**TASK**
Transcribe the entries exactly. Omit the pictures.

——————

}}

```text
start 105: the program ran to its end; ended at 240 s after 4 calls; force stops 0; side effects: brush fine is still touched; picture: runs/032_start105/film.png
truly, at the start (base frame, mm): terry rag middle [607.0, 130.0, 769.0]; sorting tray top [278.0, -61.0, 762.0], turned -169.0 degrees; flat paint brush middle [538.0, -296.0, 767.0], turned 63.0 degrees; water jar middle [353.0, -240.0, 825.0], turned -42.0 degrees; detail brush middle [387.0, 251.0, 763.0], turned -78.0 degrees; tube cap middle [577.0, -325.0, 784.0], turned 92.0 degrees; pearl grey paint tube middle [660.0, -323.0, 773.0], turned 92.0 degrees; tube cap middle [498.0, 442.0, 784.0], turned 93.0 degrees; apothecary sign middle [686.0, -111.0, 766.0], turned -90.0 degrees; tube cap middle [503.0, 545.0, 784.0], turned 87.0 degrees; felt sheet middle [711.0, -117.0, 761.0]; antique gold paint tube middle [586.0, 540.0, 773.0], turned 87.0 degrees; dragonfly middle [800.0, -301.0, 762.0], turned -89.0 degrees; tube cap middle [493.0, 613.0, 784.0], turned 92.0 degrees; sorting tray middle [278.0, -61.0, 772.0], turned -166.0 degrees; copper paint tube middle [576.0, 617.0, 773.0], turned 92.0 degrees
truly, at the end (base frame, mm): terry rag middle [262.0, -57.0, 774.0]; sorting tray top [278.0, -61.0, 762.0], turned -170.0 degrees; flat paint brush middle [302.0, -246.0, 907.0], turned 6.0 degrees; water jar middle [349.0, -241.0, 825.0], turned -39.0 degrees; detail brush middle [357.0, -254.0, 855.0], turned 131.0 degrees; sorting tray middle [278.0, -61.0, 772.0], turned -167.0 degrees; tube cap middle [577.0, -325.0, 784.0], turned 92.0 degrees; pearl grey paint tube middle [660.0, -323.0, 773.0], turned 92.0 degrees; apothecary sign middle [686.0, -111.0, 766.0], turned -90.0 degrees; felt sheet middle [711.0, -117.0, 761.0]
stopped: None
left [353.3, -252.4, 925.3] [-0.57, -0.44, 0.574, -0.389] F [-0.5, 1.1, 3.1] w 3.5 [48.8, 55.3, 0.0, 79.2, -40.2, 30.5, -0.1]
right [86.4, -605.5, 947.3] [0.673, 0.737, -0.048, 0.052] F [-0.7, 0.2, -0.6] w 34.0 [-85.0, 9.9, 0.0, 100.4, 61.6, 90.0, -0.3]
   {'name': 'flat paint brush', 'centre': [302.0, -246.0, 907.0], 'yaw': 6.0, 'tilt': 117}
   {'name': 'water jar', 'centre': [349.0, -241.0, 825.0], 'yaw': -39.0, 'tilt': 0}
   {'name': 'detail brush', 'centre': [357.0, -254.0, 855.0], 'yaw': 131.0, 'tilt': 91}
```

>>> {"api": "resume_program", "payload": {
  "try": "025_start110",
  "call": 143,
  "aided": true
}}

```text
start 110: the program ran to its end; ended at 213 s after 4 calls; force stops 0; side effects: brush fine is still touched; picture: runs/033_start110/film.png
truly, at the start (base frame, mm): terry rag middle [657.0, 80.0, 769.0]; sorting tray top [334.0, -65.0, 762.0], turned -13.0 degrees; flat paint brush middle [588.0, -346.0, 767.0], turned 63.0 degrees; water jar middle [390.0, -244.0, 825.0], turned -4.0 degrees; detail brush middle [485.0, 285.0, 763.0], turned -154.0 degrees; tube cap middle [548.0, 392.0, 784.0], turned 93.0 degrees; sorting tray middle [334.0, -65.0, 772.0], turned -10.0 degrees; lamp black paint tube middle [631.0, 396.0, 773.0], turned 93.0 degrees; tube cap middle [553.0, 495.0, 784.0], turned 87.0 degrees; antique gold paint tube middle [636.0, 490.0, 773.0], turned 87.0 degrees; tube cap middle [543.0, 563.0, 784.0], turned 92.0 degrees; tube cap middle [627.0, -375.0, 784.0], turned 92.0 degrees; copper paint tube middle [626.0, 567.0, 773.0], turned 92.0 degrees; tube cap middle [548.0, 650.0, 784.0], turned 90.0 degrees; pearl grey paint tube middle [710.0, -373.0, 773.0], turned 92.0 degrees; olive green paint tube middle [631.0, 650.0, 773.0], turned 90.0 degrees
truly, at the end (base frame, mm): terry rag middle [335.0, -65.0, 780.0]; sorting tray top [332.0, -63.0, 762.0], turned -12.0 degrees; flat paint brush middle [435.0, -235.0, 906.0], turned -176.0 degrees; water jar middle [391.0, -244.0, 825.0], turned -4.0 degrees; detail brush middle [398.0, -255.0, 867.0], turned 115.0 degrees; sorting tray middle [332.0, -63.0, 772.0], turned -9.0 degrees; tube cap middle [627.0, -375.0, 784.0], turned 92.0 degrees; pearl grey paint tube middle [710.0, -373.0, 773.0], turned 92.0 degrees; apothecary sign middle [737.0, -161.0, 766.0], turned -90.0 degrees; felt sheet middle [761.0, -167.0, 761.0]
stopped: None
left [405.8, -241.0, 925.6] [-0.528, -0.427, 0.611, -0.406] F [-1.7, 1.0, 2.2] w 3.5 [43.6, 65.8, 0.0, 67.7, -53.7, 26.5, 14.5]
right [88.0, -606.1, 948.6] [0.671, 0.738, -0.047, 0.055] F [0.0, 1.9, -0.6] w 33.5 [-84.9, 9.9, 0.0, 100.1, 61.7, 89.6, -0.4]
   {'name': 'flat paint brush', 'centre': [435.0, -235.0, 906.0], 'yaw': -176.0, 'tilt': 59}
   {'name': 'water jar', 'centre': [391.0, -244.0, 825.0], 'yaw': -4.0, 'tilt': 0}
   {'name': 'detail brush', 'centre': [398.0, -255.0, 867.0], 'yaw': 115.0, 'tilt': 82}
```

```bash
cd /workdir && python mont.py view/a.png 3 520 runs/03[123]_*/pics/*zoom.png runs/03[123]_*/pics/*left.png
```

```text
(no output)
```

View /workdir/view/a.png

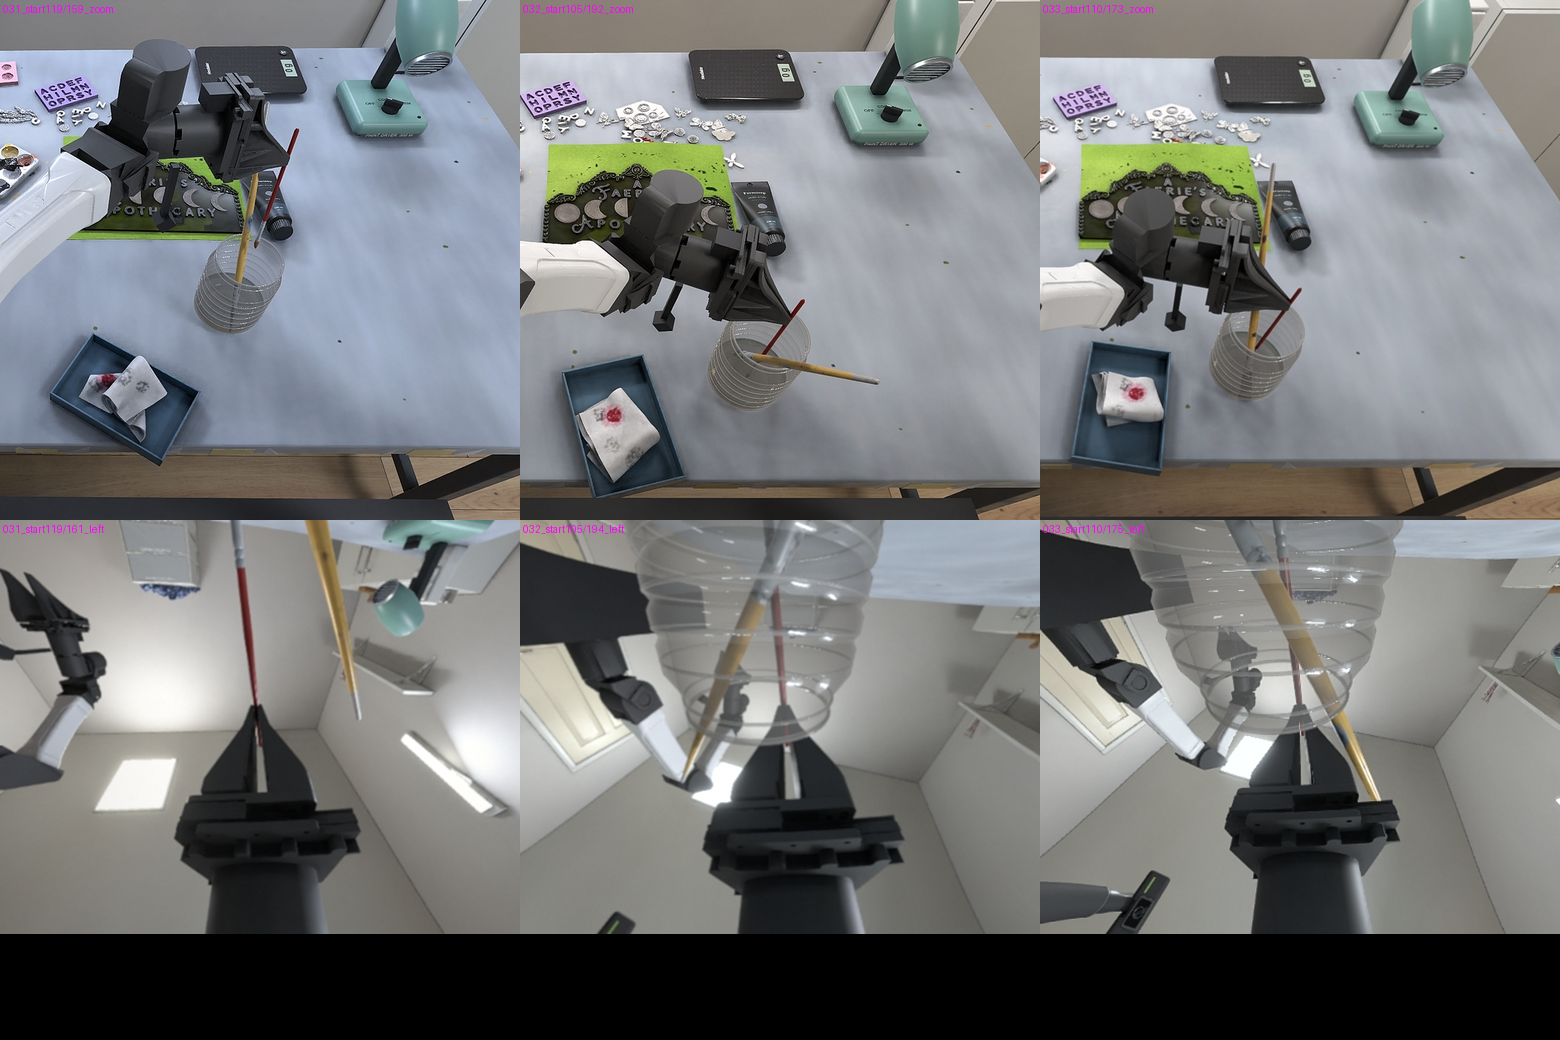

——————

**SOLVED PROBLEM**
}}

```text
start 105: the program ran to its end; ended at 240 s after 4 calls; force stops 0; side effects: brush fine is still touched; picture: runs/032_start105/film.png
truly, at the start (base frame, mm): terry rag middle [607.0, 130.0, 769.0]; sorting tray top [278.0, -61.0, 762.0], turned -169.0 degrees; flat paint brush middle [538.0, -296.0, 767.0], turned 63.0 degrees; water jar middle [353.0, -240.0, 825.0], turned -42.0 degrees; detail brush middle [387.0, 251.0, 763.0], turned -78.0 degrees; tube cap middle [577.0, -325.0, 784.0], turned 92.0 degrees; pearl grey paint tube middle [660.0, -323.0, 773.0], turned 92.0 degrees; tube cap middle [498.0, 442.0, 784.0], turned 93.0 degrees; apothecary sign middle [686.0, -111.0, 766.0], turned -90.0 degrees; tube cap middle [503.0, 545.0, 784.0], turned 87.0 degrees; felt sheet middle [711.0, -117.0, 761.0]; antique gold paint tube middle [586.0, 540.0, 773.0], turned 87.0 degrees; dragonfly middle [800.0, -301.0, 762.0], turned -89.0 degrees; tube cap middle [493.0, 613.0, 784.0], turned 92.0 degrees; sorting tray middle [278.0, -61.0, 772.0], turned -166.0 degrees; copper paint tube middle [576.0, 617.0, 773.0], turned 92.0 degrees
truly, at the end (base frame, mm): terry rag middle [262.0, -57.0, 774.0]; sorting tray top [278.0, -61.0, 762.0], turned -170.0 degrees; flat paint brush middle [302.0, -246.0, 907.0], turned 6.0 degrees; water jar middle [349.0, -241.0, 825.0], turned -39.0 degrees; detail brush middle [357.0, -254.0, 855.0], turned 131.0 degrees; sorting tray middle [278.0, -61.0, 772.0], turned -167.0 degrees; tube cap middle [577.0, -325.0, 784.0], turned 92.0 degrees; pearl grey paint tube middle [660.0, -323.0, 773.0], turned 92.0 degrees; apothecary sign middle [686.0, -111.0, 766.0], turned -90.0 degrees; felt sheet middle [711.0, -117.0, 761.0]
stopped: None
left [353.3, -252.4, 925.3] [-0.57, -0.44, 0.574, -0.389] F [-0.5, 1.1, 3.1] w 3.5 [48.8, 55.3, 0.0, 79.2, -40.2, 30.5, -0.1]
right [86.4, -605.5, 947.3] [0.673, 0.737, -0.048, 0.052] F [-0.7, 0.2, -0.6] w 34.0 [-85.0, 9.9, 0.0, 100.4, 61.6, 90.0, -0.3]
   {'name': 'flat paint brush', 'centre': [302.0, -246.0, 907.0], 'yaw': 6.0, 'tilt': 117}
   {'name': 'water jar', 'centre': [349.0, -241.0, 825.0], 'yaw': -39.0, 'tilt': 0}
   {'name': 'detail brush', 'centre': [357.0, -254.0, 855.0], 'yaw': 131.0, 'tilt': 91}
```

>>> {"api": "resume_program", "payload": {
  "try": "025_start110",
  "call": 143,
  "aided": true
}}

```text
start 110: the program ran to its end; ended at 213 s after 4 calls; force stops 0; side effects: brush fine is still touched; picture: runs/033_start110/film.png
truly, at the start (base frame, mm): terry rag middle [657.0, 80.0, 769.0]; sorting tray top [334.0, -65.0, 762.0], turned -13.0 degrees; flat paint brush middle [588.0, -346.0, 767.0], turned 63.0 degrees; water jar middle [390.0, -244.0, 825.0], turned -4.0 degrees; detail brush middle [485.0, 285.0, 763.0], turned -154.0 degrees; tube cap middle [548.0, 392.0, 784.0], turned 93.0 degrees; sorting tray middle [334.0, -65.0, 772.0], turned -10.0 degrees; lamp black paint tube middle [631.0, 396.0, 773.0], turned 93.0 degrees; tube cap middle [553.0, 495.0, 784.0], turned 87.0 degrees; antique gold paint tube middle [636.0, 490.0, 773.0], turned 87.0 degrees; tube cap middle [543.0, 563.0, 784.0], turned 92.0 degrees; tube cap middle [627.0, -375.0, 784.0], turned 92.0 degrees; copper paint tube middle [626.0, 567.0, 773.0], turned 92.0 degrees; tube cap middle [548.0, 650.0, 784.0], turned 90.0 degrees; pearl grey paint tube middle [710.0, -373.0, 773.0], turned 92.0 degrees; olive green paint tube middle [631.0, 650.0, 773.0], turned 90.0 degrees
truly, at the end (base frame, mm): terry rag middle [335.0, -65.0, 780.0]; sorting tray top [332.0, -63.0, 762.0], turned -12.0 degrees; flat paint brush middle [435.0, -235.0, 906.0], turned -176.0 degrees; water jar middle [391.0, -244.0, 825.0], turned -4.0 degrees; detail brush middle [398.0, -255.0, 867.0], turned 115.0 degrees; sorting tray middle [332.0, -63.0, 772.0], turned -9.0 degrees; tube cap middle [627.0, -375.0, 784.0], turned 92.0 degrees; pearl grey paint tube middle [710.0, -373.0, 773.0], turned 92.0 degrees; apothecary sign middle [737.0, -161.0, 766.0], turned -90.0 degrees; felt sheet middle [761.0, -167.0, 761.0]
stopped: None
left [405.8, -241.0, 925.6] [-0.528, -0.427, 0.611, -0.406] F [-1.7, 1.0, 2.2] w 3.5 [43.6, 65.8, 0.0, 67.7, -53.7, 26.5, 14.5]
right [88.0, -606.1, 948.6] [0.671, 0.738, -0.047, 0.055] F [0.0, 1.9, -0.6] w 33.5 [-84.9, 9.9, 0.0, 100.1, 61.7, 89.6, -0.4]
   {'name': 'flat paint brush', 'centre': [435.0, -235.0, 906.0], 'yaw': -176.0, 'tilt': 59}
   {'name': 'water jar', 'centre': [391.0, -244.0, 825.0], 'yaw': -4.0, 'tilt': 0}
   {'name': 'detail brush', 'centre': [398.0, -255.0, 867.0], 'yaw': 115.0, 'tilt': 82}
```

```bash
cd /workdir && python mont.py view/a.png 3 520 runs/03[123]_*/pics/*zoom.png runs/03[123]_*/pics/*left.png
```

```text
(no output)
```

View /workdir/view/a.png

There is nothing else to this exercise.